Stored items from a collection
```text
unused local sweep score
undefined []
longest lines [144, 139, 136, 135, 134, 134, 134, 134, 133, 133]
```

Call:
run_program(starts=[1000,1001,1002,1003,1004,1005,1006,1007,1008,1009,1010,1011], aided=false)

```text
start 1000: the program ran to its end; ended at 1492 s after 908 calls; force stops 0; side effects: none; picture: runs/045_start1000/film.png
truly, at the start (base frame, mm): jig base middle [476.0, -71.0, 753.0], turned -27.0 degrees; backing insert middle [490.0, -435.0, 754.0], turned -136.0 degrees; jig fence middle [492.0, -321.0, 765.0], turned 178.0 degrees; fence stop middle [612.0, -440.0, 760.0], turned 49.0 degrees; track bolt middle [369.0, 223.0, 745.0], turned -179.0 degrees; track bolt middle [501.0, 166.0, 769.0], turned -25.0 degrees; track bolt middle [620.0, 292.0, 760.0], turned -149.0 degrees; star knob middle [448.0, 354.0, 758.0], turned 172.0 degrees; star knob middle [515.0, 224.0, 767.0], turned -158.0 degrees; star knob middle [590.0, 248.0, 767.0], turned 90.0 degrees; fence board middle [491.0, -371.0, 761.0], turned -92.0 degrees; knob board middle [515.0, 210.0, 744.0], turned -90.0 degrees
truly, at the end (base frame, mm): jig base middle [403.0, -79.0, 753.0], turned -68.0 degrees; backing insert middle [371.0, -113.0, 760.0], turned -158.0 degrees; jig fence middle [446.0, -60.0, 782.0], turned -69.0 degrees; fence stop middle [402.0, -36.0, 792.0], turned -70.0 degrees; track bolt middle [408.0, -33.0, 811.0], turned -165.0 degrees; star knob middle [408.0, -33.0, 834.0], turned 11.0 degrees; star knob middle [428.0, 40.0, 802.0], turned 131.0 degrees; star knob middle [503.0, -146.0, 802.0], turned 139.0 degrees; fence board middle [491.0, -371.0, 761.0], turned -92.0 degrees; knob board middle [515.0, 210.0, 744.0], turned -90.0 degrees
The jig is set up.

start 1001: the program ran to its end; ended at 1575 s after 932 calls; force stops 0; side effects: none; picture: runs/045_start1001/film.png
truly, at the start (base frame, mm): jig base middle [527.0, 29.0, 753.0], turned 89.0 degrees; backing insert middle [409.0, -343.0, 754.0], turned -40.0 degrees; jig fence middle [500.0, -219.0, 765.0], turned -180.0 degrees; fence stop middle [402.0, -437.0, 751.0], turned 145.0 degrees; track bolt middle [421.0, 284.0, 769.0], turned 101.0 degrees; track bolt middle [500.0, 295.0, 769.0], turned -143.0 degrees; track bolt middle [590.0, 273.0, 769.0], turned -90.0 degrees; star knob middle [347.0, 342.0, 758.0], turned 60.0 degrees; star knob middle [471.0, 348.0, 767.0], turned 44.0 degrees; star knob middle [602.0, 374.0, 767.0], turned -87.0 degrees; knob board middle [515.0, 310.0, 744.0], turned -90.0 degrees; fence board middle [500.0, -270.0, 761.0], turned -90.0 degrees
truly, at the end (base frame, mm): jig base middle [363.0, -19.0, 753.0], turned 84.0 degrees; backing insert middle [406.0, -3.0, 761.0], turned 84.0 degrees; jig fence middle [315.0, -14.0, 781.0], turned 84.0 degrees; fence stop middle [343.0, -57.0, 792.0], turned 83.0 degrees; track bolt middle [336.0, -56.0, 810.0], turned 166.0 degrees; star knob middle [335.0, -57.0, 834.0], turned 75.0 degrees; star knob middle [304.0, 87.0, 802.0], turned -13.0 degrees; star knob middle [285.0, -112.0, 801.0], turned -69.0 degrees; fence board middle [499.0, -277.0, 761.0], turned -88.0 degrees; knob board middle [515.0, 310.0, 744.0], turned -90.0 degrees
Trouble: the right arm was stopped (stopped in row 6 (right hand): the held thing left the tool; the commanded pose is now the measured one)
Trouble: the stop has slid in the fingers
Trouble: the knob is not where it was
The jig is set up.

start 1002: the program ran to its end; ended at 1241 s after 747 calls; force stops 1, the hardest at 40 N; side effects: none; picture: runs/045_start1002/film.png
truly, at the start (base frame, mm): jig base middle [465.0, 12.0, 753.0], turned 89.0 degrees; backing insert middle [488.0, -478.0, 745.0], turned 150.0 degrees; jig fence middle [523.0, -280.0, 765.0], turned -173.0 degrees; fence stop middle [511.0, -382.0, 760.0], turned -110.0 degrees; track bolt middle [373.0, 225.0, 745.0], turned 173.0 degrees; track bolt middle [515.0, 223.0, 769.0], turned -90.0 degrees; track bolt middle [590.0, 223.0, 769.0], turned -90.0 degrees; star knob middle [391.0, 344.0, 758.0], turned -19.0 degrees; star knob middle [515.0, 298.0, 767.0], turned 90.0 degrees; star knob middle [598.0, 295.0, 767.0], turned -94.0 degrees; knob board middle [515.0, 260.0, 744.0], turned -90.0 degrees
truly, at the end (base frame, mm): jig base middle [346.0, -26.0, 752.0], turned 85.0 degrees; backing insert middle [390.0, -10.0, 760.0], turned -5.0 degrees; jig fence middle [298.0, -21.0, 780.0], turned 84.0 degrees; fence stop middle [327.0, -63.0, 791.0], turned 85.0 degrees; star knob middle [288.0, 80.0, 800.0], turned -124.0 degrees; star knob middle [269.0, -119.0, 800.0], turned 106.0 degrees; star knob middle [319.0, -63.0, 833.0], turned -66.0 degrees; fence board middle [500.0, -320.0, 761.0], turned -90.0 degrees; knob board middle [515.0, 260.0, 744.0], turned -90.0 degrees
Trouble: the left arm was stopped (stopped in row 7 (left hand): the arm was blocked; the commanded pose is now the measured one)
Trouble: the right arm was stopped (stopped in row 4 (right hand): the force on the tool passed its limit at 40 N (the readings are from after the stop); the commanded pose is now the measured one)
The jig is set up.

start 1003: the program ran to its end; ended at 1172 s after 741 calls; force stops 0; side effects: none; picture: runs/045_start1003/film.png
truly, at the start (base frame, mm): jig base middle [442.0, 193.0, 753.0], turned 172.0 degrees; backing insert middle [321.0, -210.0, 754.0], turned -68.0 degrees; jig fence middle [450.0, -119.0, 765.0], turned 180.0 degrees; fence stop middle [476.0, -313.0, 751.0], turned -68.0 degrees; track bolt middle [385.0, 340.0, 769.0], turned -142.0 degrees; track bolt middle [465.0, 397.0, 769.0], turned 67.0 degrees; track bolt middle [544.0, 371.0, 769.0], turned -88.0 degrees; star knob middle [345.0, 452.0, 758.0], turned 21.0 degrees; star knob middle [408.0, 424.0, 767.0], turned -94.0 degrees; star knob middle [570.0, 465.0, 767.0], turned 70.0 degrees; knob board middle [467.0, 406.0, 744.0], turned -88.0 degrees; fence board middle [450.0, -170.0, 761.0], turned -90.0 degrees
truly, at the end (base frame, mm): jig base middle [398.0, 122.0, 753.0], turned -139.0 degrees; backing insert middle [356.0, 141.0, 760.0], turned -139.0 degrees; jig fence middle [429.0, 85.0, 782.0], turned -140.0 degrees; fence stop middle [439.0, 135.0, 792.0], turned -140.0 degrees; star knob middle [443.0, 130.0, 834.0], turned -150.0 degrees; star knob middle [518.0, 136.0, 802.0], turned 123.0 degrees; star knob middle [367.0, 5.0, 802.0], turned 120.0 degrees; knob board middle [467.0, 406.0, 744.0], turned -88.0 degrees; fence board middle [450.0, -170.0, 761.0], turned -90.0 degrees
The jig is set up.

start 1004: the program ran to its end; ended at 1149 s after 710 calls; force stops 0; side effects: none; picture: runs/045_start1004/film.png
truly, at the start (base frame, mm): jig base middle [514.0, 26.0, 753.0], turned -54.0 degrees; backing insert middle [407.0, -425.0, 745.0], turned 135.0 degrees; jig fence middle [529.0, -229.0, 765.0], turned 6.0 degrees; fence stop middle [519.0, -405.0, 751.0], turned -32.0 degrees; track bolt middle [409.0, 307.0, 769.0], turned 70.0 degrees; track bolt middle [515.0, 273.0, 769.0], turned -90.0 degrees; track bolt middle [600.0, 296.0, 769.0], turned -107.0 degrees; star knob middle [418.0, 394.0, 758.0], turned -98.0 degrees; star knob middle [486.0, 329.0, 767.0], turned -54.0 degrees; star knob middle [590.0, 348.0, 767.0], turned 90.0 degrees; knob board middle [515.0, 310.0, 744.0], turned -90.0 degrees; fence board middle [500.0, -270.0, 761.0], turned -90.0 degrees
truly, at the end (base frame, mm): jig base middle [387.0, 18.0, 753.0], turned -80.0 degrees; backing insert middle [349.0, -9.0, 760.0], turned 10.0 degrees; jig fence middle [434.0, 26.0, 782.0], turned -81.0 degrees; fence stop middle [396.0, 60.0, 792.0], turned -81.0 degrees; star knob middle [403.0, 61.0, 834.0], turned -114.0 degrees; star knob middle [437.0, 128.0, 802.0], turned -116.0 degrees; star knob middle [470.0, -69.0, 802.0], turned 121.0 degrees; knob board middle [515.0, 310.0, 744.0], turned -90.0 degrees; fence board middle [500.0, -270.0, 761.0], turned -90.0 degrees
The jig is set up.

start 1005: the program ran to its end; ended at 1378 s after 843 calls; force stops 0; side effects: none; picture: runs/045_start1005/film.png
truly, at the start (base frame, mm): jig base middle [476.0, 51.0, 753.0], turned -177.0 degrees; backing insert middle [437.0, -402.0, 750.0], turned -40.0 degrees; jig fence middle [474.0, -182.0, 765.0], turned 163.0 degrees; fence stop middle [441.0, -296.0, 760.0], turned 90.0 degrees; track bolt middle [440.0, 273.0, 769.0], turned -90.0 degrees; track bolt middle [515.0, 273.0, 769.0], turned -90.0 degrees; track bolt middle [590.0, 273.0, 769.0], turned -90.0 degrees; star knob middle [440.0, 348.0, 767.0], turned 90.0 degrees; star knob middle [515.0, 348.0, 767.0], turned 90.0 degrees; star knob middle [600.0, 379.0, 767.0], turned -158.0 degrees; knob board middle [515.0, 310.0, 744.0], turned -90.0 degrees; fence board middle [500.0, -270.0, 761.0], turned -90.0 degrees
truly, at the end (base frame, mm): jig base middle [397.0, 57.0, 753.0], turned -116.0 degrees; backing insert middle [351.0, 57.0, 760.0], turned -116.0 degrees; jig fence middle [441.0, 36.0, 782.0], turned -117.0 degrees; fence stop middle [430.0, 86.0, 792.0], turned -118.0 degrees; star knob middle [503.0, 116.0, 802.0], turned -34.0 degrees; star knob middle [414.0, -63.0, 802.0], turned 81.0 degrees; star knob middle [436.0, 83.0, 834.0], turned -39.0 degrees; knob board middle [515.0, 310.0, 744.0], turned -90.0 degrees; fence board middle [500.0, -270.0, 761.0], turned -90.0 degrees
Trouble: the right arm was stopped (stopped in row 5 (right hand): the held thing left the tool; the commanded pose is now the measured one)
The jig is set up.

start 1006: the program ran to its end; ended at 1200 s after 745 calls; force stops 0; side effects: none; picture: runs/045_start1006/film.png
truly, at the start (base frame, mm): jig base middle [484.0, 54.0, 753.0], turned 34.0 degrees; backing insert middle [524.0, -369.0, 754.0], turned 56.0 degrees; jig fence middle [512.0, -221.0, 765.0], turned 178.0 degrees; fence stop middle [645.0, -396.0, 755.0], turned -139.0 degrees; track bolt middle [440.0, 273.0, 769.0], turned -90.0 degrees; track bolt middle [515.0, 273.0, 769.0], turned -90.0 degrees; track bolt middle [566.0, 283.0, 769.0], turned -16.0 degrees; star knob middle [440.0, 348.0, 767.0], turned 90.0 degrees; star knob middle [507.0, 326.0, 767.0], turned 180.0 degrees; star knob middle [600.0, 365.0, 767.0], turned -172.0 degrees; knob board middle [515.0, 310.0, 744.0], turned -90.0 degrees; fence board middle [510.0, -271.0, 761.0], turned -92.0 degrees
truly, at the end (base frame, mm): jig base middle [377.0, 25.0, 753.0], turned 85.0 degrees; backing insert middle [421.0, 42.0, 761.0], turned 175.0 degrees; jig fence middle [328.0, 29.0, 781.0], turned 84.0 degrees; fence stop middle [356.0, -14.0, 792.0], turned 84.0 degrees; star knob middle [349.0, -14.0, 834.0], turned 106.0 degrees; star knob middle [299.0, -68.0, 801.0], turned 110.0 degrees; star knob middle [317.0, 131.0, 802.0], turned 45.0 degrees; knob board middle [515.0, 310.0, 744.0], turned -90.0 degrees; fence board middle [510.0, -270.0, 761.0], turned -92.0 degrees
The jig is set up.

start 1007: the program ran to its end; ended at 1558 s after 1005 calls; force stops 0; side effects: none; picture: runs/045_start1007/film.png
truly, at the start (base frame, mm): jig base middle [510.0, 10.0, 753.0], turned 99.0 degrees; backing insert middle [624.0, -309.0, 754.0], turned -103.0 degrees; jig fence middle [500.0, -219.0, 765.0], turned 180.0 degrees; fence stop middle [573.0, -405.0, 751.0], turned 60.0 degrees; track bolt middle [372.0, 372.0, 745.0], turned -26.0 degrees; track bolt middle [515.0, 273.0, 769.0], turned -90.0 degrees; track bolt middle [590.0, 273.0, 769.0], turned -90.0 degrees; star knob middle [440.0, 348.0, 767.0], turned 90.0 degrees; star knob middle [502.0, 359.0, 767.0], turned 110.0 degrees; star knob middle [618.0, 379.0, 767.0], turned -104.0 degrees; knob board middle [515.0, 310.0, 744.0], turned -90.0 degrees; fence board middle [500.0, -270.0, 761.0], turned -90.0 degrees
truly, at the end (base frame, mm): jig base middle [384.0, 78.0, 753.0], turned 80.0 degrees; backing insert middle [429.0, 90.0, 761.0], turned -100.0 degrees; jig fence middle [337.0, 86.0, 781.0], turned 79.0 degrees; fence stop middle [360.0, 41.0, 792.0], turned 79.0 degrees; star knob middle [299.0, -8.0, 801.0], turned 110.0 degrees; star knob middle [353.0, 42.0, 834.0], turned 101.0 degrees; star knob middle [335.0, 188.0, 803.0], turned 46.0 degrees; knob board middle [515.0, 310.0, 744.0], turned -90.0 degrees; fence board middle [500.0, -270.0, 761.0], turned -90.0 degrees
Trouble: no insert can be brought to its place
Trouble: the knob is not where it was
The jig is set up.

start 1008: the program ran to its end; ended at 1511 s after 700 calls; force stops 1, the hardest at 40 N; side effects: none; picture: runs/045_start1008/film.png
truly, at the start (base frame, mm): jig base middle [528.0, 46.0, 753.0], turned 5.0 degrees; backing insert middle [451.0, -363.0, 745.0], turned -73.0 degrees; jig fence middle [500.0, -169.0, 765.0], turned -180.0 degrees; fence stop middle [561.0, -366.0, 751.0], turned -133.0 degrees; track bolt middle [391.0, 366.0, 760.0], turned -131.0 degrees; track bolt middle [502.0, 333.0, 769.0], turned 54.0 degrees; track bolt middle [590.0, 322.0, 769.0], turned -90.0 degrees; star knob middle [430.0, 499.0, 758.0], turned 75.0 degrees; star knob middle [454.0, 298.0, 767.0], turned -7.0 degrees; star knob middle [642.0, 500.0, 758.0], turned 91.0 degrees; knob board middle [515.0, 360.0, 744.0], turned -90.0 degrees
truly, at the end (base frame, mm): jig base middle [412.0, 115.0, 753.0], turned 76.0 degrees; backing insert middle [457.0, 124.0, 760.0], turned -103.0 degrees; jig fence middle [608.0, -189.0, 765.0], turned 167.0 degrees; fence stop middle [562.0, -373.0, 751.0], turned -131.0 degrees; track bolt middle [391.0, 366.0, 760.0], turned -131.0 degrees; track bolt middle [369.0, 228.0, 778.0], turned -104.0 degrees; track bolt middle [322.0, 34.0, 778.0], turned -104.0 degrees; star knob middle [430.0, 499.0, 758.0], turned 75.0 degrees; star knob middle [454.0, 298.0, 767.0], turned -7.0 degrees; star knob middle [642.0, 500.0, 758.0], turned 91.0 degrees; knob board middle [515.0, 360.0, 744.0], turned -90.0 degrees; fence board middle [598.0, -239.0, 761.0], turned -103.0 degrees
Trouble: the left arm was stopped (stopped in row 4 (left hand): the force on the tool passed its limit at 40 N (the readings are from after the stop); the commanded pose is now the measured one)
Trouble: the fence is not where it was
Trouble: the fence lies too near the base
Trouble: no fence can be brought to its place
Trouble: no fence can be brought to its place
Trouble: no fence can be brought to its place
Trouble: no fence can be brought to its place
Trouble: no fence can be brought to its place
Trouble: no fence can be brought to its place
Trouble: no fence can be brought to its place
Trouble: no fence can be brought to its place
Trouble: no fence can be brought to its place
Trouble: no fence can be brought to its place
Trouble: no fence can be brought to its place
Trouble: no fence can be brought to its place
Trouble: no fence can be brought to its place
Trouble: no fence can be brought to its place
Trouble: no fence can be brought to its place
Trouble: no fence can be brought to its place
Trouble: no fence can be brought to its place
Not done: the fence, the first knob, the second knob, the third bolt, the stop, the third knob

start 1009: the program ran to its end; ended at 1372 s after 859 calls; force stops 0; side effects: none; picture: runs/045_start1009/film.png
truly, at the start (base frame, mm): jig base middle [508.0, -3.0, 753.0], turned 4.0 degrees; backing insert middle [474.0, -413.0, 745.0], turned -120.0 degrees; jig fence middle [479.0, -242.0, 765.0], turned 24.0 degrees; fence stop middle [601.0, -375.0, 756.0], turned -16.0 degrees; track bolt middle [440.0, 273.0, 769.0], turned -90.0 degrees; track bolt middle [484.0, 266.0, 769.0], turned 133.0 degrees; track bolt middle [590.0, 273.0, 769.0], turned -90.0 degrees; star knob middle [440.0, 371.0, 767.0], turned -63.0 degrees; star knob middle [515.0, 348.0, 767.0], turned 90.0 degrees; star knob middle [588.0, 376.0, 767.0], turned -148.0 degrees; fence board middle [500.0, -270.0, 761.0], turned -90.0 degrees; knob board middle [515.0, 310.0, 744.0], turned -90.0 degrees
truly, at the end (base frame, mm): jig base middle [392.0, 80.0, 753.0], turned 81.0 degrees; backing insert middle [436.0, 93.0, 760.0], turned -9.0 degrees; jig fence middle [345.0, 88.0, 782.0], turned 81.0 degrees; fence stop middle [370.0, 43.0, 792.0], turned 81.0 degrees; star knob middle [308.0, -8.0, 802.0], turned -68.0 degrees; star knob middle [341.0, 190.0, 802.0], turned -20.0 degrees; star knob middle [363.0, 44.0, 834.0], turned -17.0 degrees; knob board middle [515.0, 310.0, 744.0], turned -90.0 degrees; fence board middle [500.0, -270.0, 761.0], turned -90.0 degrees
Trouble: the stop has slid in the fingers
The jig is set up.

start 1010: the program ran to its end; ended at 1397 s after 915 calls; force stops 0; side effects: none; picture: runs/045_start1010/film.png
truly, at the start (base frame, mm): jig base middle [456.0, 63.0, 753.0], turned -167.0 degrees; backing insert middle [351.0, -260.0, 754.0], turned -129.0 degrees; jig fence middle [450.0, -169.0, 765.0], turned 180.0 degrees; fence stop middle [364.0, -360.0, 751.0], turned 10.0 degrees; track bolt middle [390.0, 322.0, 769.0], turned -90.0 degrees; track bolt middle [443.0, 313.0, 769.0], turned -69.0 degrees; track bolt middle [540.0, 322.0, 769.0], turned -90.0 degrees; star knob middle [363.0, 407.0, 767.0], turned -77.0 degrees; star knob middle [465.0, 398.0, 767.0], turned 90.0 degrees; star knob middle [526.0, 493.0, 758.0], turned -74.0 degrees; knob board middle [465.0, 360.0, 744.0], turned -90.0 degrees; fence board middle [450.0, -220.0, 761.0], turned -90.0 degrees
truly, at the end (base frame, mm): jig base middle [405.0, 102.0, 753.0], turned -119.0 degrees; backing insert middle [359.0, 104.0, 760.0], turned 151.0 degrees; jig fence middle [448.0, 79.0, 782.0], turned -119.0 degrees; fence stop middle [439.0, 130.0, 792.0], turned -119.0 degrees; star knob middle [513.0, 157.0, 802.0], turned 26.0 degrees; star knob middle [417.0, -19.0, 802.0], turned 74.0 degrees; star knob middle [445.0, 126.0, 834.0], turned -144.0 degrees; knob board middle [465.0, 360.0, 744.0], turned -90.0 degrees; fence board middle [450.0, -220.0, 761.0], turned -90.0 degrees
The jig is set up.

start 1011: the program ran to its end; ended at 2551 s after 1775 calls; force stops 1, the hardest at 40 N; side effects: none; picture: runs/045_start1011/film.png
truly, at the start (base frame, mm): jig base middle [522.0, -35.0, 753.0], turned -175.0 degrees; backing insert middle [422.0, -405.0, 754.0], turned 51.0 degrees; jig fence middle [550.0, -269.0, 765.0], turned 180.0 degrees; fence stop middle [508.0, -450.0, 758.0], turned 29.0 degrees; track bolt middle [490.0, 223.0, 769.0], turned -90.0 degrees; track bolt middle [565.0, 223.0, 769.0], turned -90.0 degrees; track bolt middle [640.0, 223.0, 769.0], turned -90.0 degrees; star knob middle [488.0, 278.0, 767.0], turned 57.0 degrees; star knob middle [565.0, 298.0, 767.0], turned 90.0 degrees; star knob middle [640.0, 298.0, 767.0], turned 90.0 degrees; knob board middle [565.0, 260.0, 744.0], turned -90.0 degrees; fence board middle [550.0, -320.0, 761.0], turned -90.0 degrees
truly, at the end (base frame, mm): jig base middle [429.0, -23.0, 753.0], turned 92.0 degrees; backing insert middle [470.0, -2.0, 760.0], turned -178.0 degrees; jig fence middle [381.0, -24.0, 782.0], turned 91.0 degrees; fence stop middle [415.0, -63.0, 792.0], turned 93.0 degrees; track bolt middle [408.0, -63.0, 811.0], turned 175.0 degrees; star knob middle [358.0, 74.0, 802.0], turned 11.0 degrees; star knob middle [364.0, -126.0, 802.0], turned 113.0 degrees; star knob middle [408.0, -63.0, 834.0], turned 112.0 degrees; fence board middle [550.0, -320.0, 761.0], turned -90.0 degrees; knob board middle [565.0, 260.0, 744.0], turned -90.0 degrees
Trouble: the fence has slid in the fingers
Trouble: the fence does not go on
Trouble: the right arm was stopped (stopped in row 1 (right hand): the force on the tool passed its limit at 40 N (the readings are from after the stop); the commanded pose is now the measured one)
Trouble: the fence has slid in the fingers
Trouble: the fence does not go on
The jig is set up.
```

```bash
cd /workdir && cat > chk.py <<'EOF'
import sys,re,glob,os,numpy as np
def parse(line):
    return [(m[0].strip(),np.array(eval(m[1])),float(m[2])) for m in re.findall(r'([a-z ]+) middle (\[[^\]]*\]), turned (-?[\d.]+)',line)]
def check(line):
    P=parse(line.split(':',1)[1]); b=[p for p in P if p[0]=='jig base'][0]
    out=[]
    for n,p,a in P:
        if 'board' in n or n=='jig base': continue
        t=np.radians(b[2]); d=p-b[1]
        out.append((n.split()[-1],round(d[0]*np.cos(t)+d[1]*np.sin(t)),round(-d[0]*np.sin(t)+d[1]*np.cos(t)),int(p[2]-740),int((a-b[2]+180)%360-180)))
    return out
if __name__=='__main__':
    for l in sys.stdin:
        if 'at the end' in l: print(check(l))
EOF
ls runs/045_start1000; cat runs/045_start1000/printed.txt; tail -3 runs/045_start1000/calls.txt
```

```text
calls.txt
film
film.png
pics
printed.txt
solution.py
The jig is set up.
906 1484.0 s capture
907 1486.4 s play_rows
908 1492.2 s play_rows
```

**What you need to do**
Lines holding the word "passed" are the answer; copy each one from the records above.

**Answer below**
Trouble: the right arm was stopped (stopped in row 4 (right hand): the force on the tool passed its limit at 40 N (the readings are from after the stop); the commanded pose is now the measured one)
Trouble: the left arm was stopped (stopped in row 4 (left hand): the force on the tool passed its limit at 40 N (the readings are from after the stop); the commanded pose is now the measured one)
Trouble: the right arm was stopped (stopped in row 1 (right hand): the force on the tool passed its limit at 40 N (the readings are from after the stop); the commanded pose is now the measured one)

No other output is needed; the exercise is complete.